Краверо добрался до Турина в июле 1945 года — «в рекордный срок — за месяц» [982], [983] и доставил «первую весточку [от Примо] за девять месяцев» [984]. Однако он не просто передал письмо. Воспользовавшись моментом, он решил разжиться деньгами — якобы для того, чтобы вернуться в Польшу и найти Примо [985], [986]: «Если моя мать даст двести тысяч лир, он через две, самое большее через три недели доставит меня ей» [987]. Мать и сестра не поверили. Краверо ушел раздосадованным и по дороге прихватил хранившийся в подъезде велосипед Анны Марии [988]. А вскоре по неизвестной причине оказался в тюрьме — бог знает, за какое преступление [989].
В то время как Флора застыла в состоянии невольницы, а Краверо пытался нажиться на чужой тревоге и надежде, Лоренцо в глубине души оставался свободным, как будто бы обладал врожденным иммунитетом к подлости.

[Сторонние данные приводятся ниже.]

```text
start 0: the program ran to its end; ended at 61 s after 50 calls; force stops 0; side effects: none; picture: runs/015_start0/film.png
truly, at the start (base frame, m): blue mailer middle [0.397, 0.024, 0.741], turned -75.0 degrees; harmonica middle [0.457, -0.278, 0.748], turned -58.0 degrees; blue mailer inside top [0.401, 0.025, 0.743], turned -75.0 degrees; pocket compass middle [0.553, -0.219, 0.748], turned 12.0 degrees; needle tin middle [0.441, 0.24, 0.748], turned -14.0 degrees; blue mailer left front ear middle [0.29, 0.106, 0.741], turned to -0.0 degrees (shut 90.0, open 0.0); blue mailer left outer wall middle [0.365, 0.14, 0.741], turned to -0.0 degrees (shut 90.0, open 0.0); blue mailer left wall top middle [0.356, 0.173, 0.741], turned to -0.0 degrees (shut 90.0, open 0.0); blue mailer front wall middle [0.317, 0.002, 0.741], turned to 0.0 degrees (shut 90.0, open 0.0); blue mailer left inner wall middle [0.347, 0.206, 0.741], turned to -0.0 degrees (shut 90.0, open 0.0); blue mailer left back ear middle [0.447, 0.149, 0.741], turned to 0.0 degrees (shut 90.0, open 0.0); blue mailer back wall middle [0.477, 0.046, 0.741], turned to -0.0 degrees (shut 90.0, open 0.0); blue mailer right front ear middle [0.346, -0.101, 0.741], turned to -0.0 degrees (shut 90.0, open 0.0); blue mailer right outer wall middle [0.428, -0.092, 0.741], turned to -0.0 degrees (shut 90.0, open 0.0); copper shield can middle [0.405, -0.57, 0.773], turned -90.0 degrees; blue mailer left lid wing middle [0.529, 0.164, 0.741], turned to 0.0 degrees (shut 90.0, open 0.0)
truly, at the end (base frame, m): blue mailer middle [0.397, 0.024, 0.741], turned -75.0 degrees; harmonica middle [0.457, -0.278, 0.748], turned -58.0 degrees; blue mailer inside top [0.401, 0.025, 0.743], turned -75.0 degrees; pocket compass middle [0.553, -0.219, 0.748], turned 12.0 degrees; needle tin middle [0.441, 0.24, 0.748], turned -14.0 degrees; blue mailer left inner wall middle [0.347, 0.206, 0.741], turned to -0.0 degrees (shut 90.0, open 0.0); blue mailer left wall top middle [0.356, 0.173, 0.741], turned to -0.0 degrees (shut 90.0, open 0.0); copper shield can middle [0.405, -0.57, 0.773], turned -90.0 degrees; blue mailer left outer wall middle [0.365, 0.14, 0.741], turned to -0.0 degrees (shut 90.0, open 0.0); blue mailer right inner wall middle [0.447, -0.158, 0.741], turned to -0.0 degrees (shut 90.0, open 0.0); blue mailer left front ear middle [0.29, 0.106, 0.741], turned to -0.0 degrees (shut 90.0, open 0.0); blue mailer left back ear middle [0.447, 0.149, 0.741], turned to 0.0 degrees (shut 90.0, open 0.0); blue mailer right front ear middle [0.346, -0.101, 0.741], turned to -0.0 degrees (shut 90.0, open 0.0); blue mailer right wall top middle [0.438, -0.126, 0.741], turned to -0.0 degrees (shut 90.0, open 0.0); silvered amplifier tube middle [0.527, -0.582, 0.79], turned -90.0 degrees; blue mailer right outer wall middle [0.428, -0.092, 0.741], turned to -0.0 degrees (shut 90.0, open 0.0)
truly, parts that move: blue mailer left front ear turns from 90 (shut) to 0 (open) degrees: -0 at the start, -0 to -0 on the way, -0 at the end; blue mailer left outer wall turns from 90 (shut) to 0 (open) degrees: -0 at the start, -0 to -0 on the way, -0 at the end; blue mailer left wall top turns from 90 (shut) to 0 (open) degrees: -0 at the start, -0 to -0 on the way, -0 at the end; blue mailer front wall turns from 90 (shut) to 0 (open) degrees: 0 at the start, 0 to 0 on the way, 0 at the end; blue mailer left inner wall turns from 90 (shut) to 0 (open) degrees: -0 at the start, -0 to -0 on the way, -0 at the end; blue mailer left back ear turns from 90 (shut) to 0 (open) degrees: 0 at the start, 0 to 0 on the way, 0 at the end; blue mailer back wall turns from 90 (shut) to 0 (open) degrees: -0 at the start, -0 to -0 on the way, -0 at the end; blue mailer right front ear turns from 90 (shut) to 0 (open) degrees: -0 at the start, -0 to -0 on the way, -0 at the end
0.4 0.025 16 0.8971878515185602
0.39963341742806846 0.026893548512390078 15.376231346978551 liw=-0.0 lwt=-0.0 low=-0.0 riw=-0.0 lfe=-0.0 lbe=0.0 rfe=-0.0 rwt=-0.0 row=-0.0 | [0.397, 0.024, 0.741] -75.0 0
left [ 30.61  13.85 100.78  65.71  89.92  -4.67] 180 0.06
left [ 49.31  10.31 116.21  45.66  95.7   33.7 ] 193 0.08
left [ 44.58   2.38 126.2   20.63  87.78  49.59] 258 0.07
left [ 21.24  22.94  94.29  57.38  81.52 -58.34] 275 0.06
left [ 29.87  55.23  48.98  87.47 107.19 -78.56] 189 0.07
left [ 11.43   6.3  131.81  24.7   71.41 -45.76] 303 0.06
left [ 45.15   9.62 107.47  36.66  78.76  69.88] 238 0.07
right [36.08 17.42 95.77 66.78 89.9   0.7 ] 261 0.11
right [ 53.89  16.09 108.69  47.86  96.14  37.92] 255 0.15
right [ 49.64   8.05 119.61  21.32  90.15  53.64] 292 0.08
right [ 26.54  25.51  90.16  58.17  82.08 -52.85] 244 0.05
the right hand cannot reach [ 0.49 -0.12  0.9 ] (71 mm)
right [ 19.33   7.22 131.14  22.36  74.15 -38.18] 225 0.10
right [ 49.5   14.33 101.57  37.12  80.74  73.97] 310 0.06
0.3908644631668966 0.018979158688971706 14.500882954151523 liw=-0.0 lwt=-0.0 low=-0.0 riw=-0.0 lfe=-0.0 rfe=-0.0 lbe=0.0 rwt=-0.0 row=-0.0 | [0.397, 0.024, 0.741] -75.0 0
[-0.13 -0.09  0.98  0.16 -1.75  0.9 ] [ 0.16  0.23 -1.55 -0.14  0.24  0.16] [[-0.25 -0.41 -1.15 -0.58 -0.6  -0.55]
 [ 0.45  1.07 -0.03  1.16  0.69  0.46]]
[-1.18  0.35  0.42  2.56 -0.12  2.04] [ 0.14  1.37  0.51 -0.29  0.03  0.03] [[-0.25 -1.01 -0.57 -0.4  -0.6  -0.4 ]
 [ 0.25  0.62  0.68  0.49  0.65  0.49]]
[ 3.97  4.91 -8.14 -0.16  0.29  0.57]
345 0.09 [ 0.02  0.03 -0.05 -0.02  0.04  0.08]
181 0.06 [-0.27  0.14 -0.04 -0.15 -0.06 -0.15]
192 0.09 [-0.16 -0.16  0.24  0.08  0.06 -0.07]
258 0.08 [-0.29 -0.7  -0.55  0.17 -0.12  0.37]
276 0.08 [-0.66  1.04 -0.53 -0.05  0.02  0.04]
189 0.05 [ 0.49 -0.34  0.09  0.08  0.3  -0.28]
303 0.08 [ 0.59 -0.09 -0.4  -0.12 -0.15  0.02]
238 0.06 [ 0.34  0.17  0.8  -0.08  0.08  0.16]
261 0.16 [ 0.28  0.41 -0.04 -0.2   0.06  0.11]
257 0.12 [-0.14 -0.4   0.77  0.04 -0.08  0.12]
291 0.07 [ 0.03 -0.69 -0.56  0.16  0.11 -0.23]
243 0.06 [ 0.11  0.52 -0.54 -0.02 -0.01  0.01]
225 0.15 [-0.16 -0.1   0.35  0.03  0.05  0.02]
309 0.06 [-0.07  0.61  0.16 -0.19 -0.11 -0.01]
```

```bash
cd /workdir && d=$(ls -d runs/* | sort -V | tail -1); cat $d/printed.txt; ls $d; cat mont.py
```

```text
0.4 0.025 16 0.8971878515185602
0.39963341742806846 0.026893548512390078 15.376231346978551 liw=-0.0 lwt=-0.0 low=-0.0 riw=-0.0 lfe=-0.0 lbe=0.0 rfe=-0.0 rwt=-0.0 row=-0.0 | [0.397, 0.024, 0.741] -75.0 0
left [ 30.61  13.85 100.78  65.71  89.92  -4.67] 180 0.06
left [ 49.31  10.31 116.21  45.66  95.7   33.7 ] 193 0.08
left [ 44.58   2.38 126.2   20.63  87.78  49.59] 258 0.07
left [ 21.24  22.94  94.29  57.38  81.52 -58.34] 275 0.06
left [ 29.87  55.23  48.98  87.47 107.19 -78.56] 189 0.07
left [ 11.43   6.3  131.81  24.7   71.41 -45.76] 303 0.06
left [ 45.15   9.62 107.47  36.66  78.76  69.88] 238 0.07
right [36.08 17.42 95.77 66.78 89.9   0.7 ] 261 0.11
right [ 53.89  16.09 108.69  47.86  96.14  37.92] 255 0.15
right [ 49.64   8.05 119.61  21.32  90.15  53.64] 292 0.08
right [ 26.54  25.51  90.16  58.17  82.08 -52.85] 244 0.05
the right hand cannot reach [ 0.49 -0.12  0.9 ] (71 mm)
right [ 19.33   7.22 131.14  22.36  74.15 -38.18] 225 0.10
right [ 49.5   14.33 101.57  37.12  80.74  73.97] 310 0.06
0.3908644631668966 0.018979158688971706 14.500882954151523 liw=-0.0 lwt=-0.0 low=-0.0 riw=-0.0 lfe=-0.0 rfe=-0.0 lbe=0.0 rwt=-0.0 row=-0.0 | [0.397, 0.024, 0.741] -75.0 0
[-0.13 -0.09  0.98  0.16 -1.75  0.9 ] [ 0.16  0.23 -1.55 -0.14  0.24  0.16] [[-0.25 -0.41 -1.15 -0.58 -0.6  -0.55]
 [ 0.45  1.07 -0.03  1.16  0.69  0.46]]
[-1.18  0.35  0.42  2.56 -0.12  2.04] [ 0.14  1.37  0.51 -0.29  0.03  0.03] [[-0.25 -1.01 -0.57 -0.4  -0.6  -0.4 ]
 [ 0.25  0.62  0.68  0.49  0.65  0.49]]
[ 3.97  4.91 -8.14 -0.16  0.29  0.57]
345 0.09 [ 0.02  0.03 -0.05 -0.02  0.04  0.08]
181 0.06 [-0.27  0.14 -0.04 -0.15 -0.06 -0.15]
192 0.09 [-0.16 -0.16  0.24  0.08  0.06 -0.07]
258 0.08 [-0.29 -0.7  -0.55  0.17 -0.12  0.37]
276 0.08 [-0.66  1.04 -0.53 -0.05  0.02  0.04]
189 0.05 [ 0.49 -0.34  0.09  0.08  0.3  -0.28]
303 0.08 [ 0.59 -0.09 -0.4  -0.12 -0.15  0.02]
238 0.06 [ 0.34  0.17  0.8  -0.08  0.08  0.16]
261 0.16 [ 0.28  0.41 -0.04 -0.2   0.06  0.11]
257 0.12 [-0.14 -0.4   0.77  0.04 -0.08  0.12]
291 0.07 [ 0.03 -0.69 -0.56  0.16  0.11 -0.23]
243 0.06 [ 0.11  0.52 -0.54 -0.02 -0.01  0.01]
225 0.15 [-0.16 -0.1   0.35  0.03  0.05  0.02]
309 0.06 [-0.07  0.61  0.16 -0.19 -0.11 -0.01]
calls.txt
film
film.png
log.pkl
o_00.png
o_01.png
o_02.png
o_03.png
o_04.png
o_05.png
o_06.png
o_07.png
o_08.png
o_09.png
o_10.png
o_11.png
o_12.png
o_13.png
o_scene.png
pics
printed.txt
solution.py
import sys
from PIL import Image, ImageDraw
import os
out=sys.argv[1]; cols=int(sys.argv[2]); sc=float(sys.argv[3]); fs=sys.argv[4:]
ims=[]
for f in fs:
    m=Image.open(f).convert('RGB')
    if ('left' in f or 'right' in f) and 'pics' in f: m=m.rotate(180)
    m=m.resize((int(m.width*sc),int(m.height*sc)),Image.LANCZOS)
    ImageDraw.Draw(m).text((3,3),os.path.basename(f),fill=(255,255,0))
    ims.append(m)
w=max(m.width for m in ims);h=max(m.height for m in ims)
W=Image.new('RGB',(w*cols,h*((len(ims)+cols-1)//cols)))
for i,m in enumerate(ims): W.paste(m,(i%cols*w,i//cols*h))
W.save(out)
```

В лагерь для беженцев Лоренцо попал 19 мая [990], а уже в начале июня оказался в Турине. Мы знаем об этом благодаря кропотливой работе Энджер [991] и документам, которые она собрала [992]. В городе было неспокойно [993]: все еще веяло войной и много убивали. Фашистские снайперы по инерции продолжали стрелять, а кое-кто под шумок сводил счеты [994].
Как в то время выглядел Лоренцо? У нас имеются две черно-белые фотографии (первая — 1920-х годов, вторая, скорее всего, как раз периода возвращения в Италию) и еще кое-какие подробности. В архиве Энджер есть описание внешности Лоренцо от 30 марта 1942 года. Незадолго до отправки в Третий рейх ему выдали паспорт: цвет лица — розовый, глаза — карие, волосы — каштановые. То есть прямо перед «Суиссом» у него еще не было седины.